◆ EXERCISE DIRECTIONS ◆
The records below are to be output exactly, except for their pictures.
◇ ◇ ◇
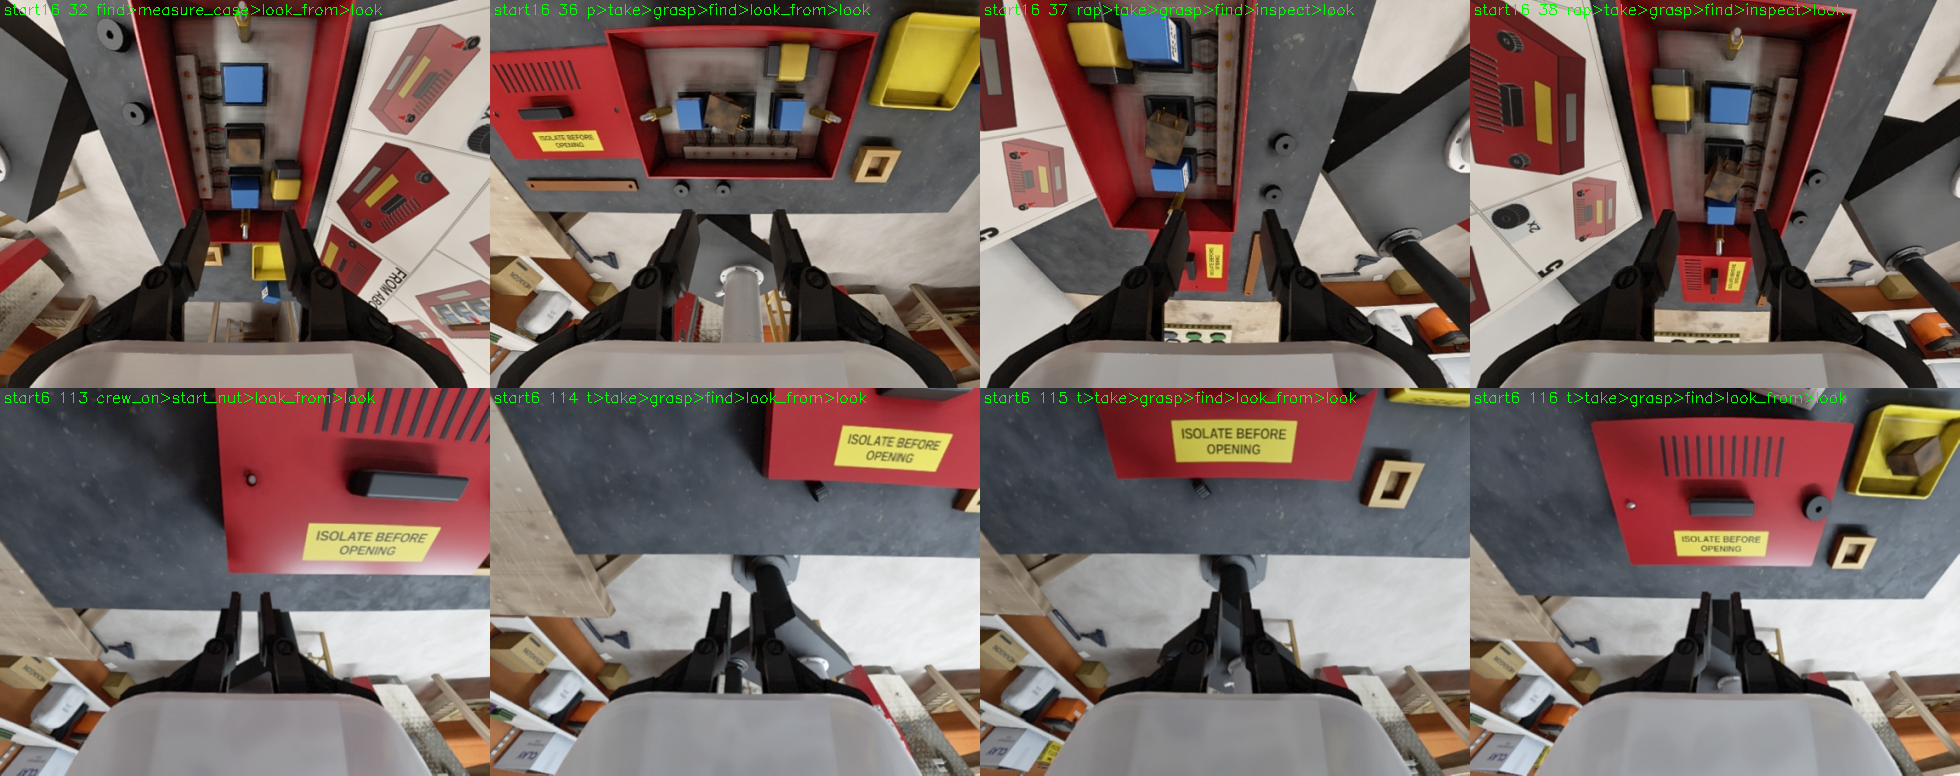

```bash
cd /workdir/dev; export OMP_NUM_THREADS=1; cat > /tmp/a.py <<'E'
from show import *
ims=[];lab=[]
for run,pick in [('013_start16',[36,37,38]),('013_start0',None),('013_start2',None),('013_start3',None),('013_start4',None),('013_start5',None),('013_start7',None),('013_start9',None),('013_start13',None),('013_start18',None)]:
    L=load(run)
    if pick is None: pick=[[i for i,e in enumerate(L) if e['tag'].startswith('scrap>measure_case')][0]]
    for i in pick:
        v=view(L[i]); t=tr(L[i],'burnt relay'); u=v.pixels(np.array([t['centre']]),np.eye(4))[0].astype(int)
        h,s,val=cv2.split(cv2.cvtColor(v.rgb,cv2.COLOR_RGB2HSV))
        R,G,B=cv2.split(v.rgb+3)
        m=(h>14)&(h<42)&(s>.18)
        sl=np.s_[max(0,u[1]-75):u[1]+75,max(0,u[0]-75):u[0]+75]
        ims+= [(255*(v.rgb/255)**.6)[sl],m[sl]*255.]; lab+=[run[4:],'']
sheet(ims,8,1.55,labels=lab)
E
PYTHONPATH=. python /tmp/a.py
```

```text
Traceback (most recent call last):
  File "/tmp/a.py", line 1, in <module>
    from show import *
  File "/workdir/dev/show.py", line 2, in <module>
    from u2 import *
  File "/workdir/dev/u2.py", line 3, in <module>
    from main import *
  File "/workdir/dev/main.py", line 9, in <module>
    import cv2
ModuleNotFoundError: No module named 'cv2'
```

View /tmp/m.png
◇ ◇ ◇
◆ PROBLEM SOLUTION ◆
```bash
cd /workdir/dev; export OMP_NUM_THREADS=1; cat > /tmp/a.py <<'E'
from show import *
ims=[];lab=[]
for run,pick in [('013_start16',[36,37,38]),('013_start0',None),('013_start2',None),('013_start3',None),('013_start4',None),('013_start5',None),('013_start7',None),('013_start9',None),('013_start13',None),('013_start18',None)]:
    L=load(run)
    if pick is None: pick=[[i for i,e in enumerate(L) if e['tag'].startswith('scrap>measure_case')][0]]
    for i in pick:
        v=view(L[i]); t=tr(L[i],'burnt relay'); u=v.pixels(np.array([t['centre']]),np.eye(4))[0].astype(int)
        h,s,val=cv2.split(cv2.cvtColor(v.rgb,cv2.COLOR_RGB2HSV))
        R,G,B=cv2.split(v.rgb+3)
        m=(h>14)&(h<42)&(s>.18)
        sl=np.s_[max(0,u[1]-75):u[1]+75,max(0,u[0]-75):u[0]+75]
        ims+= [(255*(v.rgb/255)**.6)[sl],m[sl]*255.]; lab+=[run[4:],'']
sheet(ims,8,1.55,labels=lab)
E
PYTHONPATH=. python /tmp/a.py
```

```text
Traceback (most recent call last):
  File "/tmp/a.py", line 1, in <module>
    from show import *
  File "/workdir/dev/show.py", line 2, in <module>
    from u2 import *
  File "/workdir/dev/u2.py", line 3, in <module>
    from main import *
  File "/workdir/dev/main.py", line 9, in <module>
    import cv2
ModuleNotFoundError: No module named 'cv2'
```

View /tmp/m.png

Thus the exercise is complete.